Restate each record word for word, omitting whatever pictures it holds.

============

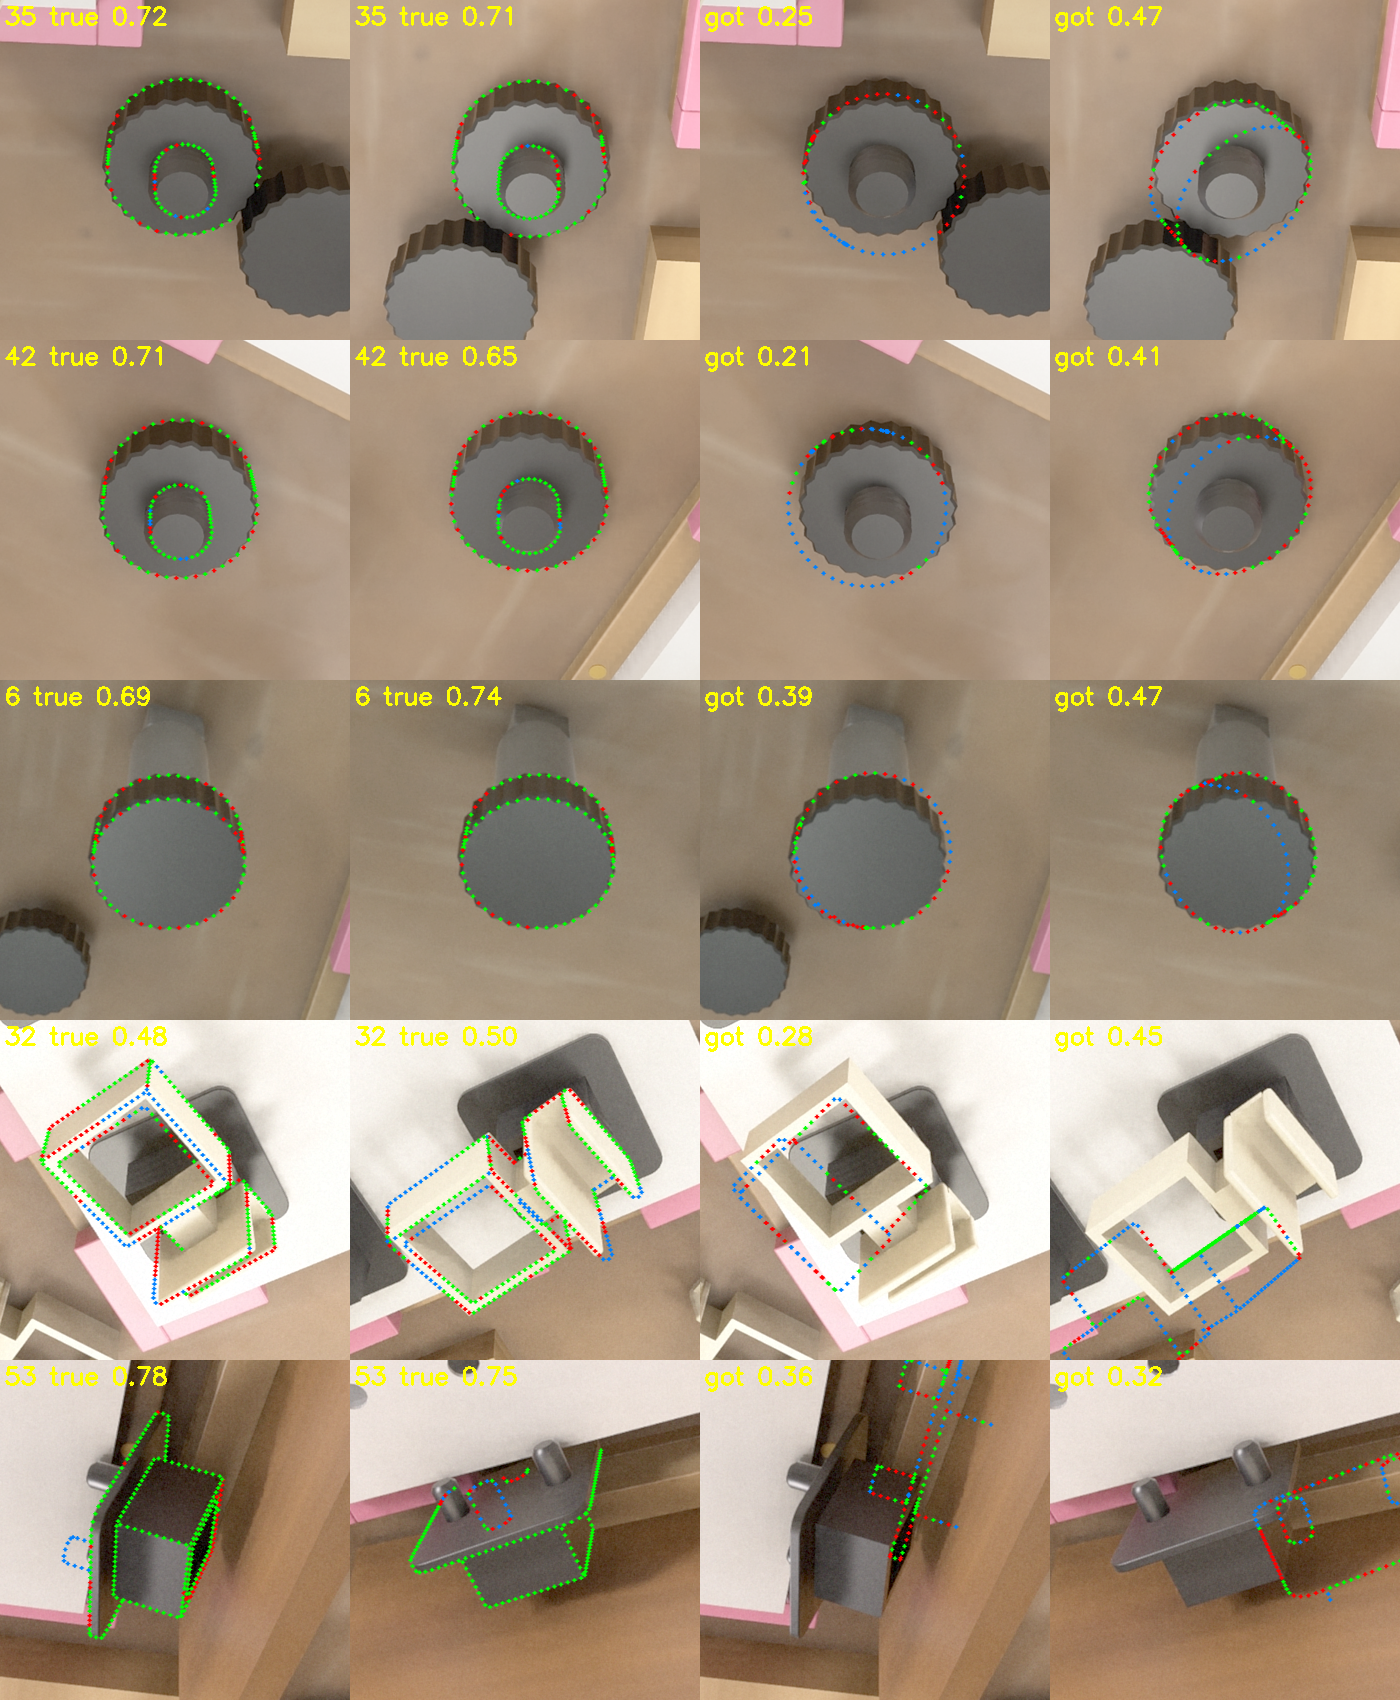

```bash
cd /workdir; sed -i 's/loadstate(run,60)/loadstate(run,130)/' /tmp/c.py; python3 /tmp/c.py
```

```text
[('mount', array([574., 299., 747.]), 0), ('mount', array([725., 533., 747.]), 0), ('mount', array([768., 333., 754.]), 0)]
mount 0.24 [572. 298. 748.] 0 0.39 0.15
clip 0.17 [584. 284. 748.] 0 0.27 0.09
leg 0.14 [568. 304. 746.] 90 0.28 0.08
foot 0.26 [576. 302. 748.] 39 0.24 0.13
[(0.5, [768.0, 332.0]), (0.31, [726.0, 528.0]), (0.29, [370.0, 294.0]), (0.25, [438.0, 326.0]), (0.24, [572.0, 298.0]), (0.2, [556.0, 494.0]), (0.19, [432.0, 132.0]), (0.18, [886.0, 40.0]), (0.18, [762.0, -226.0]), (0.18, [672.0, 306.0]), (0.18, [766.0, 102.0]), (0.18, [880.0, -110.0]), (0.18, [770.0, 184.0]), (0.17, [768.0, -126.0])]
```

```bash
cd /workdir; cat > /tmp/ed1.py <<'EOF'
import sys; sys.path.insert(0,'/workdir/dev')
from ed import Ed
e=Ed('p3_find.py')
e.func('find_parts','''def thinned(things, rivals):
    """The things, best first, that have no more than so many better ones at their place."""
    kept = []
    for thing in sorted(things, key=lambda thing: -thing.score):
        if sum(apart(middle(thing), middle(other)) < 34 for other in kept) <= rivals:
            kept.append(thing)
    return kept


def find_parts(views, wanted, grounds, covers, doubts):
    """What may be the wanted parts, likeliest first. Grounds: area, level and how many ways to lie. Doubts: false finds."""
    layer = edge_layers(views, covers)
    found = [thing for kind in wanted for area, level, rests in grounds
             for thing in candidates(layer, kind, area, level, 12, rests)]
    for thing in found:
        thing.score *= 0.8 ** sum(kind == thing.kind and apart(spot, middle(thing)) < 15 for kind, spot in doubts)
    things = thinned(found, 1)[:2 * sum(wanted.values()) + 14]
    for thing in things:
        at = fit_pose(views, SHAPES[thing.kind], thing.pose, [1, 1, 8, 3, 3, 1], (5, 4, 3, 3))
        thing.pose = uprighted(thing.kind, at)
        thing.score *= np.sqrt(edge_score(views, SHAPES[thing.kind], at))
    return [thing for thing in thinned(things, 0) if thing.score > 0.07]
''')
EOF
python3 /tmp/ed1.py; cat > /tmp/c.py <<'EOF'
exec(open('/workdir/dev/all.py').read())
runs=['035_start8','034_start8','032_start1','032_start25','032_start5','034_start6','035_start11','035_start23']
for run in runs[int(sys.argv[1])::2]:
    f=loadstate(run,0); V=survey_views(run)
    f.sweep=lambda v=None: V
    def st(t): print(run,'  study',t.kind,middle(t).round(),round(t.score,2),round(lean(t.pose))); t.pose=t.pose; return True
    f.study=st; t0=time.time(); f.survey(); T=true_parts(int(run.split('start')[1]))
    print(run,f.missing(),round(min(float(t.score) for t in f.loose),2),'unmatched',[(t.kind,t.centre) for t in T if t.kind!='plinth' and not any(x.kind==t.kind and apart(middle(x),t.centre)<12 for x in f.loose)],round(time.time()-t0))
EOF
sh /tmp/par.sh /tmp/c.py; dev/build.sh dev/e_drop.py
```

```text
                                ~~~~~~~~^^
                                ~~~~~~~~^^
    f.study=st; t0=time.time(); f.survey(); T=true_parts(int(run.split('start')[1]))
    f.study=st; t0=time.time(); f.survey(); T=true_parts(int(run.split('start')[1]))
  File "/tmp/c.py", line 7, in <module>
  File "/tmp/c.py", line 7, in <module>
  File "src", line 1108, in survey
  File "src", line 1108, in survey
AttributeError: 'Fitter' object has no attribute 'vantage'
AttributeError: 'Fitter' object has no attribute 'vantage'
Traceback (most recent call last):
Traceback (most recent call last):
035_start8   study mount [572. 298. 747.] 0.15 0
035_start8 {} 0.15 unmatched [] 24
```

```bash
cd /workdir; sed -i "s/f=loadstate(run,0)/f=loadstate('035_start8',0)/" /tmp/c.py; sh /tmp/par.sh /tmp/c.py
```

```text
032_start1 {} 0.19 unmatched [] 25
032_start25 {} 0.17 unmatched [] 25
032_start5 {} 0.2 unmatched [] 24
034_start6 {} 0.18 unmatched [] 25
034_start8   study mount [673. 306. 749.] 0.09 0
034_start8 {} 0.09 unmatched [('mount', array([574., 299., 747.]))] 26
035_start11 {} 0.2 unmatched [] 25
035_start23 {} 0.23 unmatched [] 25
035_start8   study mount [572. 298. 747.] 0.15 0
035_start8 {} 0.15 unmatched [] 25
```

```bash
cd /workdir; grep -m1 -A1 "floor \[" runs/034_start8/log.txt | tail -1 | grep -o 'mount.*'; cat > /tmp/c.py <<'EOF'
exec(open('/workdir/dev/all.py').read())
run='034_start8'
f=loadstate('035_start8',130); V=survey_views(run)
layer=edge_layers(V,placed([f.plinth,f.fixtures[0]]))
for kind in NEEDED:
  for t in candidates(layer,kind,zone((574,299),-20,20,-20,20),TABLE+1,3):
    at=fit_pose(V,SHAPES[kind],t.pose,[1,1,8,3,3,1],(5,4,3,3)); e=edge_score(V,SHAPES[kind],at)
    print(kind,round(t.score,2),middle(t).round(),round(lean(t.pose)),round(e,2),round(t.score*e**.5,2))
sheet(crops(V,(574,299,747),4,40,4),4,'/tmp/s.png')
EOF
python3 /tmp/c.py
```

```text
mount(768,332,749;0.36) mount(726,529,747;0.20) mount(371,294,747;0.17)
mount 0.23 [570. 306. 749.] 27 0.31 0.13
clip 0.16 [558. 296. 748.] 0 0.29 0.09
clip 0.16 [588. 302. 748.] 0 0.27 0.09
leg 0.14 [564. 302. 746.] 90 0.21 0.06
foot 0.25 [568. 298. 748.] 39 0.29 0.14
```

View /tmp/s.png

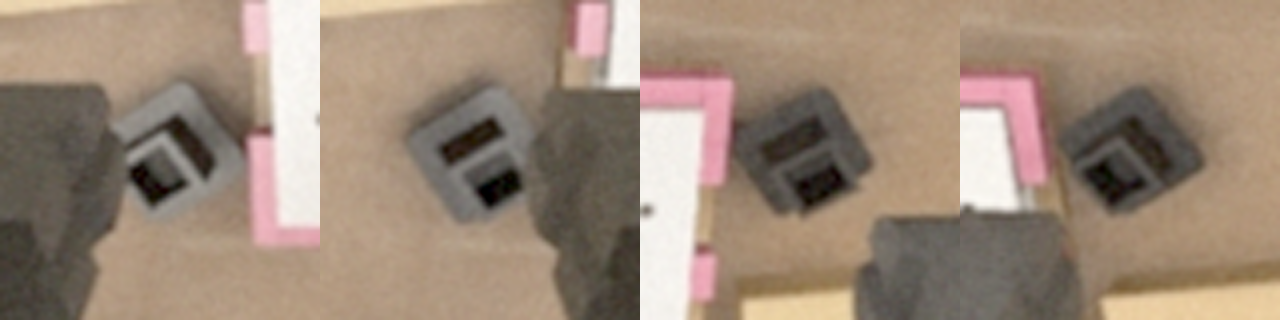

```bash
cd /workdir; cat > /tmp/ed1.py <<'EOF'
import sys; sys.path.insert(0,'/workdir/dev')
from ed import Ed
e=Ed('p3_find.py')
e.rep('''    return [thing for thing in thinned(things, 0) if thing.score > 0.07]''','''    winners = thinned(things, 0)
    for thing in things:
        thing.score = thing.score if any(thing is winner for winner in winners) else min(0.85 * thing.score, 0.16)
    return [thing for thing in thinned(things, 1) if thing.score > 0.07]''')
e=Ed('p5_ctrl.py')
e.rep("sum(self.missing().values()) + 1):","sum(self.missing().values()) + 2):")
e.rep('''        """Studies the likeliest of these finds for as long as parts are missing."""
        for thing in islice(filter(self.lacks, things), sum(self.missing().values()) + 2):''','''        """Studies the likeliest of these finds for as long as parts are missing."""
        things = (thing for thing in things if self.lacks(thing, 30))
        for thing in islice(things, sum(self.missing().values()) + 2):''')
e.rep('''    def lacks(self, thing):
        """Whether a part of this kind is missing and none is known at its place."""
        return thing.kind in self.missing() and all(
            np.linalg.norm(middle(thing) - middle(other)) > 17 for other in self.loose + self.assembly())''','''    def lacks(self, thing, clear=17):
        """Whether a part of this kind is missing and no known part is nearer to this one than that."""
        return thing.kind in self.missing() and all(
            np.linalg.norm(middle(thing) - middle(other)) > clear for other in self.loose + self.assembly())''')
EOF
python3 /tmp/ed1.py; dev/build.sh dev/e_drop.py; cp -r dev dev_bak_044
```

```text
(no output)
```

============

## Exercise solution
```bash
cd /workdir; sed -i 's/loadstate(run,60)/loadstate(run,130)/' /tmp/c.py; python3 /tmp/c.py
```

```text
[('mount', array([574., 299., 747.]), 0), ('mount', array([725., 533., 747.]), 0), ('mount', array([768., 333., 754.]), 0)]
mount 0.24 [572. 298. 748.] 0 0.39 0.15
clip 0.17 [584. 284. 748.] 0 0.27 0.09
leg 0.14 [568. 304. 746.] 90 0.28 0.08
foot 0.26 [576. 302. 748.] 39 0.24 0.13
[(0.5, [768.0, 332.0]), (0.31, [726.0, 528.0]), (0.29, [370.0, 294.0]), (0.25, [438.0, 326.0]), (0.24, [572.0, 298.0]), (0.2, [556.0, 494.0]), (0.19, [432.0, 132.0]), (0.18, [886.0, 40.0]), (0.18, [762.0, -226.0]), (0.18, [672.0, 306.0]), (0.18, [766.0, 102.0]), (0.18, [880.0, -110.0]), (0.18, [770.0, 184.0]), (0.17, [768.0, -126.0])]
```

```bash
cd /workdir; cat > /tmp/ed1.py <<'EOF'
import sys; sys.path.insert(0,'/workdir/dev')
from ed import Ed
e=Ed('p3_find.py')
e.func('find_parts','''def thinned(things, rivals):
    """The things, best first, that have no more than so many better ones at their place."""
    kept = []
    for thing in sorted(things, key=lambda thing: -thing.score):
        if sum(apart(middle(thing), middle(other)) < 34 for other in kept) <= rivals:
            kept.append(thing)
    return kept


def find_parts(views, wanted, grounds, covers, doubts):
    """What may be the wanted parts, likeliest first. Grounds: area, level and how many ways to lie. Doubts: false finds."""
    layer = edge_layers(views, covers)
    found = [thing for kind in wanted for area, level, rests in grounds
             for thing in candidates(layer, kind, area, level, 12, rests)]
    for thing in found:
        thing.score *= 0.8 ** sum(kind == thing.kind and apart(spot, middle(thing)) < 15 for kind, spot in doubts)
    things = thinned(found, 1)[:2 * sum(wanted.values()) + 14]
    for thing in things:
        at = fit_pose(views, SHAPES[thing.kind], thing.pose, [1, 1, 8, 3, 3, 1], (5, 4, 3, 3))
        thing.pose = uprighted(thing.kind, at)
        thing.score *= np.sqrt(edge_score(views, SHAPES[thing.kind], at))
    return [thing for thing in thinned(things, 0) if thing.score > 0.07]
''')
EOF
python3 /tmp/ed1.py; cat > /tmp/c.py <<'EOF'
exec(open('/workdir/dev/all.py').read())
runs=['035_start8','034_start8','032_start1','032_start25','032_start5','034_start6','035_start11','035_start23']
for run in runs[int(sys.argv[1])::2]:
    f=loadstate(run,0); V=survey_views(run)
    f.sweep=lambda v=None: V
    def st(t): print(run,'  study',t.kind,middle(t).round(),round(t.score,2),round(lean(t.pose))); t.pose=t.pose; return True
    f.study=st; t0=time.time(); f.survey(); T=true_parts(int(run.split('start')[1]))
    print(run,f.missing(),round(min(float(t.score) for t in f.loose),2),'unmatched',[(t.kind,t.centre) for t in T if t.kind!='plinth' and not any(x.kind==t.kind and apart(middle(x),t.centre)<12 for x in f.loose)],round(time.time()-t0))
EOF
sh /tmp/par.sh /tmp/c.py; dev/build.sh dev/e_drop.py
```

```text
                                ~~~~~~~~^^
                                ~~~~~~~~^^
    f.study=st; t0=time.time(); f.survey(); T=true_parts(int(run.split('start')[1]))
    f.study=st; t0=time.time(); f.survey(); T=true_parts(int(run.split('start')[1]))
  File "/tmp/c.py", line 7, in <module>
  File "/tmp/c.py", line 7, in <module>
  File "src", line 1108, in survey
  File "src", line 1108, in survey
AttributeError: 'Fitter' object has no attribute 'vantage'
AttributeError: 'Fitter' object has no attribute 'vantage'
Traceback (most recent call last):
Traceback (most recent call last):
035_start8   study mount [572. 298. 747.] 0.15 0
035_start8 {} 0.15 unmatched [] 24
```

```bash
cd /workdir; sed -i "s/f=loadstate(run,0)/f=loadstate('035_start8',0)/" /tmp/c.py; sh /tmp/par.sh /tmp/c.py
```

```text
032_start1 {} 0.19 unmatched [] 25
032_start25 {} 0.17 unmatched [] 25
032_start5 {} 0.2 unmatched [] 24
034_start6 {} 0.18 unmatched [] 25
034_start8   study mount [673. 306. 749.] 0.09 0
034_start8 {} 0.09 unmatched [('mount', array([574., 299., 747.]))] 26
035_start11 {} 0.2 unmatched [] 25
035_start23 {} 0.23 unmatched [] 25
035_start8   study mount [572. 298. 747.] 0.15 0
035_start8 {} 0.15 unmatched [] 25
```

```bash
cd /workdir; grep -m1 -A1 "floor \[" runs/034_start8/log.txt | tail -1 | grep -o 'mount.*'; cat > /tmp/c.py <<'EOF'
exec(open('/workdir/dev/all.py').read())
run='034_start8'
f=loadstate('035_start8',130); V=survey_views(run)
layer=edge_layers(V,placed([f.plinth,f.fixtures[0]]))
for kind in NEEDED:
  for t in candidates(layer,kind,zone((574,299),-20,20,-20,20),TABLE+1,3):
    at=fit_pose(V,SHAPES[kind],t.pose,[1,1,8,3,3,1],(5,4,3,3)); e=edge_score(V,SHAPES[kind],at)
    print(kind,round(t.score,2),middle(t).round(),round(lean(t.pose)),round(e,2),round(t.score*e**.5,2))
sheet(crops(V,(574,299,747),4,40,4),4,'/tmp/s.png')
EOF
python3 /tmp/c.py
```

```text
mount(768,332,749;0.36) mount(726,529,747;0.20) mount(371,294,747;0.17)
mount 0.23 [570. 306. 749.] 27 0.31 0.13
clip 0.16 [558. 296. 748.] 0 0.29 0.09
clip 0.16 [588. 302. 748.] 0 0.27 0.09
leg 0.14 [564. 302. 746.] 90 0.21 0.06
foot 0.25 [568. 298. 748.] 39 0.29 0.14
```

View /tmp/s.png


```bash
cd /workdir; cat > /tmp/ed1.py <<'EOF'
import sys; sys.path.insert(0,'/workdir/dev')
from ed import Ed
e=Ed('p3_find.py')
e.rep('''    return [thing for thing in thinned(things, 0) if thing.score > 0.07]''','''    winners = thinned(things, 0)
    for thing in things:
        thing.score = thing.score if any(thing is winner for winner in winners) else min(0.85 * thing.score, 0.16)
    return [thing for thing in thinned(things, 1) if thing.score > 0.07]''')
e=Ed('p5_ctrl.py')
e.rep("sum(self.missing().values()) + 1):","sum(self.missing().values()) + 2):")
e.rep('''        """Studies the likeliest of these finds for as long as parts are missing."""
        for thing in islice(filter(self.lacks, things), sum(self.missing().values()) + 2):''','''        """Studies the likeliest of these finds for as long as parts are missing."""
        things = (thing for thing in things if self.lacks(thing, 30))
        for thing in islice(things, sum(self.missing().values()) + 2):''')
e.rep('''    def lacks(self, thing):
        """Whether a part of this kind is missing and none is known at its place."""
        return thing.kind in self.missing() and all(
            np.linalg.norm(middle(thing) - middle(other)) > 17 for other in self.loose + self.assembly())''','''    def lacks(self, thing, clear=17):
        """Whether a part of this kind is missing and no known part is nearer to this one than that."""
        return thing.kind in self.missing() and all(
            np.linalg.norm(middle(thing) - middle(other)) > clear for other in self.loose + self.assembly())''')
EOF
python3 /tmp/ed1.py; dev/build.sh dev/e_drop.py; cp -r dev dev_bak_044
```

```text
(no output)
```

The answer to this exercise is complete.